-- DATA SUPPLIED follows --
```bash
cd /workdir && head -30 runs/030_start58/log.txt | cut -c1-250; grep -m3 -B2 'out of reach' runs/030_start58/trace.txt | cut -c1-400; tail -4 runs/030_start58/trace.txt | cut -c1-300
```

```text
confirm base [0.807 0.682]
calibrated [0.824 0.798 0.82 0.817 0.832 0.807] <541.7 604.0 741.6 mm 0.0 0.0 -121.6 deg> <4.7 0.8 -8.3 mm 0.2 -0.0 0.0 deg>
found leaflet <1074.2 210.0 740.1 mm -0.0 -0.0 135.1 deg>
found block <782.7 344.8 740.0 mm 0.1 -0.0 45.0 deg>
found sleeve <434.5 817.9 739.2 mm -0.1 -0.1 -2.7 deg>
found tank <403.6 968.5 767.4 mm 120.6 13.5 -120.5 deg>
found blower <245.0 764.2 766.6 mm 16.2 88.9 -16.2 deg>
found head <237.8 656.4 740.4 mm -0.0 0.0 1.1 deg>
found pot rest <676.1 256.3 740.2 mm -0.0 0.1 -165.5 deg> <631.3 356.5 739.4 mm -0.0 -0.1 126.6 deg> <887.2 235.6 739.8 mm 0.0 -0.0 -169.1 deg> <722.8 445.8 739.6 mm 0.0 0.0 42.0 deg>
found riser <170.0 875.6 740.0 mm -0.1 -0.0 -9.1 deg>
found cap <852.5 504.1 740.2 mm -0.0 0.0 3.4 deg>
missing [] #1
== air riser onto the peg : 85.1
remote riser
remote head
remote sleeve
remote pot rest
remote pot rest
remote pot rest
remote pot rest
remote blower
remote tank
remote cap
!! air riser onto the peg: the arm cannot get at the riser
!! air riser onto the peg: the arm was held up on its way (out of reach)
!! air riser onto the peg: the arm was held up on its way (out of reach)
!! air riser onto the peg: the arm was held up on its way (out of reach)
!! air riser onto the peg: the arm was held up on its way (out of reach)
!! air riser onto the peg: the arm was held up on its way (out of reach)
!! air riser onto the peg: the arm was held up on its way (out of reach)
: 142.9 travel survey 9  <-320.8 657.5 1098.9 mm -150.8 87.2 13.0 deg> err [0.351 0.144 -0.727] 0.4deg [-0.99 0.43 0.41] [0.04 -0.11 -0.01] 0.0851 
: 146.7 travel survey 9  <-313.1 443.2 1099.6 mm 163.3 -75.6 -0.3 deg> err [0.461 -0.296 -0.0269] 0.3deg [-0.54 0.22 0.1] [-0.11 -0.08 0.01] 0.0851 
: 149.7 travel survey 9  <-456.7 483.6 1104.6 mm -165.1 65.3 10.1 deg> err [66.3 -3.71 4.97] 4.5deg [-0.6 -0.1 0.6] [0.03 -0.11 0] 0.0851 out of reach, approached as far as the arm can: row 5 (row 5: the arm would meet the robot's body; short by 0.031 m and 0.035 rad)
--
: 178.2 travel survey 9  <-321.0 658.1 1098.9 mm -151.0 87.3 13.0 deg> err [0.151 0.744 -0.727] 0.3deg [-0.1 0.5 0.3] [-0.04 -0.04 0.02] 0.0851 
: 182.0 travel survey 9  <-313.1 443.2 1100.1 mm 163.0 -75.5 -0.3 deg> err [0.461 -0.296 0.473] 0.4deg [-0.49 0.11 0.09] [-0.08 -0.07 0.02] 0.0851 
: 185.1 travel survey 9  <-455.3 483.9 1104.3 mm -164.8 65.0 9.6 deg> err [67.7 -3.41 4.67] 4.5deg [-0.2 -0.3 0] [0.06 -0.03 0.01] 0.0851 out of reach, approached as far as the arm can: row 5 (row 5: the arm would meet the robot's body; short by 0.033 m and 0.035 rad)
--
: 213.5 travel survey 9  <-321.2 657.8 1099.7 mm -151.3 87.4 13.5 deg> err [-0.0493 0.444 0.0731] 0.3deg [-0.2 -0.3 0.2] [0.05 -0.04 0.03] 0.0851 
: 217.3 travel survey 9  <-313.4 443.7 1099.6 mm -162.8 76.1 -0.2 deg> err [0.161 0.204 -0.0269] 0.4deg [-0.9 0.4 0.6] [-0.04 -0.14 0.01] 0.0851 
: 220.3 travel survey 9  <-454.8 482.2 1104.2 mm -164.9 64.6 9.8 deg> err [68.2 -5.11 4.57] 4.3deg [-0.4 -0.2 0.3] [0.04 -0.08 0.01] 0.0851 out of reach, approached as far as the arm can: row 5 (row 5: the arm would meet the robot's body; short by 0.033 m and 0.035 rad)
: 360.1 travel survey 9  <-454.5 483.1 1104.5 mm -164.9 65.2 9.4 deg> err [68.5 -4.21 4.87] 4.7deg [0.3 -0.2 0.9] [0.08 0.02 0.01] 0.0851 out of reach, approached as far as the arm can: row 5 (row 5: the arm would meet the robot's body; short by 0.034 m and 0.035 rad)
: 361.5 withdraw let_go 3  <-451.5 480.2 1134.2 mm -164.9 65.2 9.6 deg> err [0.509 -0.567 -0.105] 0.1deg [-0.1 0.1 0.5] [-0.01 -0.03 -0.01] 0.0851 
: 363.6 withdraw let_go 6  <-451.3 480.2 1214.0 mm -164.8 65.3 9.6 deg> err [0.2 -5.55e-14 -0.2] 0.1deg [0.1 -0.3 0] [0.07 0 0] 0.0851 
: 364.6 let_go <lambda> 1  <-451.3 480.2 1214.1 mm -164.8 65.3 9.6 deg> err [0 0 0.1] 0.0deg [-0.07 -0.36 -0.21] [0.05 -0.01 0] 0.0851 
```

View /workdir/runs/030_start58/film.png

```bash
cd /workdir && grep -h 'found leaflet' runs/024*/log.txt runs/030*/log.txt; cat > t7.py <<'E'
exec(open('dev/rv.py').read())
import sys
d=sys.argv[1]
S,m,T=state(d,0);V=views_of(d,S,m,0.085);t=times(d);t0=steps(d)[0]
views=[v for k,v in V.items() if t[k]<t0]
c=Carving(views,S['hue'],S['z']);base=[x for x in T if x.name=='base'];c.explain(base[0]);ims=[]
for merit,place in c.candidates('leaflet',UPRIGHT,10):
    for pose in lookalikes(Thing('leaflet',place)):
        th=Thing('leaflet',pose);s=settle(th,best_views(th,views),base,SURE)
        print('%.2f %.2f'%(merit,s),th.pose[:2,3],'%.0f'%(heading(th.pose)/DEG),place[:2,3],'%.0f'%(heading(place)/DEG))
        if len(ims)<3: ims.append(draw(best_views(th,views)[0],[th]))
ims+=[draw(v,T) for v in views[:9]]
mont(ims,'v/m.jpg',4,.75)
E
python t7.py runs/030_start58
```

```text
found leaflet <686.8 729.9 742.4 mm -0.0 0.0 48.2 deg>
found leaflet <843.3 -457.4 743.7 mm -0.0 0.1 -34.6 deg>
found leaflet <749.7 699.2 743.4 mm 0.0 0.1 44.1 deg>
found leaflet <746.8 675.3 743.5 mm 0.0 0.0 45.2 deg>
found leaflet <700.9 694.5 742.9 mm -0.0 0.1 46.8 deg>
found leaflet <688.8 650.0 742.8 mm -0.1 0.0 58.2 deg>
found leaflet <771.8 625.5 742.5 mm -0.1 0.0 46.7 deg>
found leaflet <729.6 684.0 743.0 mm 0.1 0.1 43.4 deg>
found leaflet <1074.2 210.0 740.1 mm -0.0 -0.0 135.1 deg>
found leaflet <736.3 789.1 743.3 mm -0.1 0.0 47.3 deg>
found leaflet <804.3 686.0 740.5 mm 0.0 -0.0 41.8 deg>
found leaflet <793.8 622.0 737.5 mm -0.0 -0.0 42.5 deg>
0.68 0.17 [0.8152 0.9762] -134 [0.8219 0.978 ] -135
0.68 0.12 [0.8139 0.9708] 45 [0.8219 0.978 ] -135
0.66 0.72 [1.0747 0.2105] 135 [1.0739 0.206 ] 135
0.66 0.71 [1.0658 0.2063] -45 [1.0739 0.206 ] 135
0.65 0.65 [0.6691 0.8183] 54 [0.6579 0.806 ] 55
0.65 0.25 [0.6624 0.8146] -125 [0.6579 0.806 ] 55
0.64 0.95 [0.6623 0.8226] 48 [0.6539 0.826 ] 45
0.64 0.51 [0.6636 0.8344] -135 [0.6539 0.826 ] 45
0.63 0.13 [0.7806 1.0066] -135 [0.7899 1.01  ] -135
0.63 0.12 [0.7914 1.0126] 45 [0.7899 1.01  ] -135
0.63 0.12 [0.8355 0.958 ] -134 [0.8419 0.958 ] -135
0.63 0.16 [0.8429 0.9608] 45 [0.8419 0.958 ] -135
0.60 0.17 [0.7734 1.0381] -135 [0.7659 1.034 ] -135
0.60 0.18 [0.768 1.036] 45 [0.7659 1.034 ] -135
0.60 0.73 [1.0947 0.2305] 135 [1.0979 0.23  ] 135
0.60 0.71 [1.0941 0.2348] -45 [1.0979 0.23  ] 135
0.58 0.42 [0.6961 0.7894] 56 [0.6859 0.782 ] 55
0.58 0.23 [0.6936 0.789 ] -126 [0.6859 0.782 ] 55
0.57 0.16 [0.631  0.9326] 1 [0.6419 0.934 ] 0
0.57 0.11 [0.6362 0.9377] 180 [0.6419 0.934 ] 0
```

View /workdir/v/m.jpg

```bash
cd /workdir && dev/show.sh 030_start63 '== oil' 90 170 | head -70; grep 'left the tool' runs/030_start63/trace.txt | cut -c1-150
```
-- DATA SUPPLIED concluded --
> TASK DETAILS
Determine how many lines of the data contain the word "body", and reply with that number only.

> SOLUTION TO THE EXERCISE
4